Monday, September 5, 2011

Cuba 101: A picture is worth 2,310 pages


Earlier this week, I returned from a 10-day vacation in Guatemala (more on that on Twitter and here later).  I'm back on the blog and will be posting some juicy items in the coming days.

For now, I wanted to alert all Cuba-watchers that I'll be teaching a class during the fall semester entitled, "Cuban Culture and Society."  The photo above shows the 7 books (!) that I'm using in my class.  Thus, the picture is worth the 2,310 pages contained in these seven books.

Woe are my students!

I'd love to hear any reader feedback on my book choices.  As you can see from the photo, my books are:

1.  Cuba: What Everyone Needs to Know. Julia E. Sweig. Oxford, 2009.
2.  The Prison Letters of Fidel Castro. Edited by Ann Louise Bardach and Luis Conte Aguero. Nation Books, 2007.
3.  Havana Real: One Woman Fights to Tell the Truth About Cuba Today. Yoani Sanchez. Melville House, 2011.  You can to the publisher’s book website to view two subtitled videos of Sanchez describing her purpose in blogging and reading some of her posts aloud.
4.  Havana Fever. Leonardo Padura. Bitter Lemon Press, 2009. [The original Spanish novel is entitled, La neblina del ayer (2005)].
5.  Without Fidel: A Death Foretold in Miami, Havana, and Washington. Ann Louise Bardach. Scribner, 2009.

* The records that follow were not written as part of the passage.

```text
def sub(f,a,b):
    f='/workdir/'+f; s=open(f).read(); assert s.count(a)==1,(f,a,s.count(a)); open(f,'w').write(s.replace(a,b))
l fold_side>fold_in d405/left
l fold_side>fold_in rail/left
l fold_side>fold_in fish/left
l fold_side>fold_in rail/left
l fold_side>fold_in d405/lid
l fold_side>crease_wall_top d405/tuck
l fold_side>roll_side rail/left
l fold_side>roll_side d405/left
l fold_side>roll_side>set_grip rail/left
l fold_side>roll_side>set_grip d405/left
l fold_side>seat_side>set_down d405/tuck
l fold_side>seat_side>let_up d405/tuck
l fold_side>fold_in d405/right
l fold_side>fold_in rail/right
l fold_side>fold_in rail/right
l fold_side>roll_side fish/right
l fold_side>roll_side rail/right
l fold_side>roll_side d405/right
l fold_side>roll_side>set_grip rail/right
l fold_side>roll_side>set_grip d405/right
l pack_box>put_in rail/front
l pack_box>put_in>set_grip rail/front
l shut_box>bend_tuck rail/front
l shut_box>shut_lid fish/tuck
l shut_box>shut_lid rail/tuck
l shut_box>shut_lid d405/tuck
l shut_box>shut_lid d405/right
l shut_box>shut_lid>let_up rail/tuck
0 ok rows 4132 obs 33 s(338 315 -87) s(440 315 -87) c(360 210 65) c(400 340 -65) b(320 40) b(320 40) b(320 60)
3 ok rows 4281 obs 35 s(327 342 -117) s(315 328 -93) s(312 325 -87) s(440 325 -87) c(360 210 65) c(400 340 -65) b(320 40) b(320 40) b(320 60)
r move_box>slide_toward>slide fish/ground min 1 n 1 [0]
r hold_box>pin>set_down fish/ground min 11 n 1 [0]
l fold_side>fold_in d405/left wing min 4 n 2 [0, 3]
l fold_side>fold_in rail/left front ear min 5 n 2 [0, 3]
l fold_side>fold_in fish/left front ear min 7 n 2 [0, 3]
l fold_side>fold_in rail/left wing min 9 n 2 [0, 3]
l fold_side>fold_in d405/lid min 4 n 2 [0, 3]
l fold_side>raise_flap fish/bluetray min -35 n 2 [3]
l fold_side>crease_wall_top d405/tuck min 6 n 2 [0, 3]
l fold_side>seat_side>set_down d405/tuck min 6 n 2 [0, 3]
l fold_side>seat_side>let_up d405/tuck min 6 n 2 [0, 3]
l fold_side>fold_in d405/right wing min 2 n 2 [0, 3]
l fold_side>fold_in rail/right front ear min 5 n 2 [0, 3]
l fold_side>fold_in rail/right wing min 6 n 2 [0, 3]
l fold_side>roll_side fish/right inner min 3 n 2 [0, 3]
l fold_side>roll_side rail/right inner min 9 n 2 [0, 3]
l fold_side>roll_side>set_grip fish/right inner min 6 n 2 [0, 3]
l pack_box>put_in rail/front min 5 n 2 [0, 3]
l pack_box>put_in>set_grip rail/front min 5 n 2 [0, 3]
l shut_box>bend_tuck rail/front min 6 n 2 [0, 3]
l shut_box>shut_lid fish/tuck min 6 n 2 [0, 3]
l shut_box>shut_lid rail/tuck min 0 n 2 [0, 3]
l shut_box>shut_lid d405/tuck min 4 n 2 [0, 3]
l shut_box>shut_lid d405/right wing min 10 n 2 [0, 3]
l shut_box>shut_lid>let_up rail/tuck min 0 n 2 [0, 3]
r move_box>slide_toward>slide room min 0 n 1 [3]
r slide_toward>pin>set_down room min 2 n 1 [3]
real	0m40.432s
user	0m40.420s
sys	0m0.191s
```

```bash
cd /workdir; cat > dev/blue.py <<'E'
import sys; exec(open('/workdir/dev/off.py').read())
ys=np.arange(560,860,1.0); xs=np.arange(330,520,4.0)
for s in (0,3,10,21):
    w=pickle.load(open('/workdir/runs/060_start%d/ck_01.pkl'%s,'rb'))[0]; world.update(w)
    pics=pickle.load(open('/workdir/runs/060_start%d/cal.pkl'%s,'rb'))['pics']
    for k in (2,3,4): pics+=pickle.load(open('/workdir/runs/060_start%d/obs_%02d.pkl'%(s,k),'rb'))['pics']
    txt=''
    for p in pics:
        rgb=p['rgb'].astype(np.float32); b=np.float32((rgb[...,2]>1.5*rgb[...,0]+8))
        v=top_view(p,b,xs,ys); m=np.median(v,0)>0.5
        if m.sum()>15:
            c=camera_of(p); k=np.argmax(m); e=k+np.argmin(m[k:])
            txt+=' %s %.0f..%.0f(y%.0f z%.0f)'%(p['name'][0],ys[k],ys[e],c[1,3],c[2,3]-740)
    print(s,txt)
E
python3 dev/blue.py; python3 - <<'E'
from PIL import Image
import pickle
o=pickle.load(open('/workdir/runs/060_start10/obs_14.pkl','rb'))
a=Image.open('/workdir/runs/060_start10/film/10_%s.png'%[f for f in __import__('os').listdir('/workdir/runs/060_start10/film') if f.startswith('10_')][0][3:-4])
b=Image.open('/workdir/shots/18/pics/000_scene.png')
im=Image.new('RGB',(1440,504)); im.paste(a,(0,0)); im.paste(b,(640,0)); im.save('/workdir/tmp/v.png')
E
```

And as supplements, I'm having my students read (but not purchase) selections from the following two books:

6.  Cuba: A Global Studies Handbook. Ted Henken. Santa Barbara, CA: ABC-Clio, 2008.
7.  A Contemporary Cuba Reader: Reinventing the Revolution. Edited by Phil Brenner, Marguerite Rose Jimenez, John M. Kirk, and William M. Leo Grande. Rowman & Littlefield, 2007.

For those interested, you can go HERE to take a look at my full syllabus!

As a teaser for those who wish they were still in college, here are two of the assignments I have planned for the semester:

Q&A with Cuban Bloggers live on Radio Marti: On Thursday, September 22, from 11 a.m.-12 p.m. Radio Marti, together with Martinoticias.com will have an interactive exchange with Cuban bloggers Yoani Sanchez, Miriam Celaya, Dagoberto Valdes, and Orlando Luis Pardo Lazo via telephone about the state of the internet in Cuba. (Radio Marti would like to include others, but some bloggers only have silence for Radio Marti...).  The conversation will take place live on the radio and live on the Martinoticias.com web page. The event will be an exchange of information of what technology is available in the island and how it can be supported, enhanced, and assisted. Based on class readings, all students have to come up with a single, well-developed question they will ask the bloggers themselves live on the air!

Writing Assignment – Fidel’s letters and Yoani’s blog: During the semester students will read two surprisingly similar books by two very different authors: The Prison Letters of Fidel Castro and Havana Real by Yoani Sanchez. Each book is both deeply personal and sharply political. The first one collects the personal letters that a very young Fidel Castro (just 25 years old at the time) wrote from prison between December 1953 and May 1955. The other collects various posts from the blog “Generation Y” by the young cyber-activist Yoani Sanchez (just over 30 years old when she began blogging) written between April 2007 and December 2010. In their writings, both Castro and Sanchez describe with rich detail Cuba’s many problems (chief of which is a dictatorial political system) and pose possible solutions.

The students' task in this 7-8 page paper is to summarize, analyze, and compare and contrast each writer’s words and ideas. What are the chief problems faced by Cuba (in the 1950s and in the 2000s) according to each author and what does each one propose as solutions. How have the problems changed between each time period? How is each writer’s background and writing style similar and different? Finally, consider each writer’s use of their particular medium (letters vs. a blog) to communicate their ideas and garner support and solidarity from potential supporters. How do they relate to and negotiate with the authoritarian political atmosphere in which they operate? Finally, compare and contrast each writer’s relationship to forces, actors, supporters, and opponents outside of Cuba (especially the United States).

1 comment:

  1. I can't reconcile the choices you have made in reading material. I have enjoyed your blog and I respect your views, but I don't see your reading list as representative or indicative of Cuban culture, politics, history or literature. It seems to me that you are still just angry with having been tossed from the country and this is reflected in your book list. I don't think you "get it" relative to Cuba.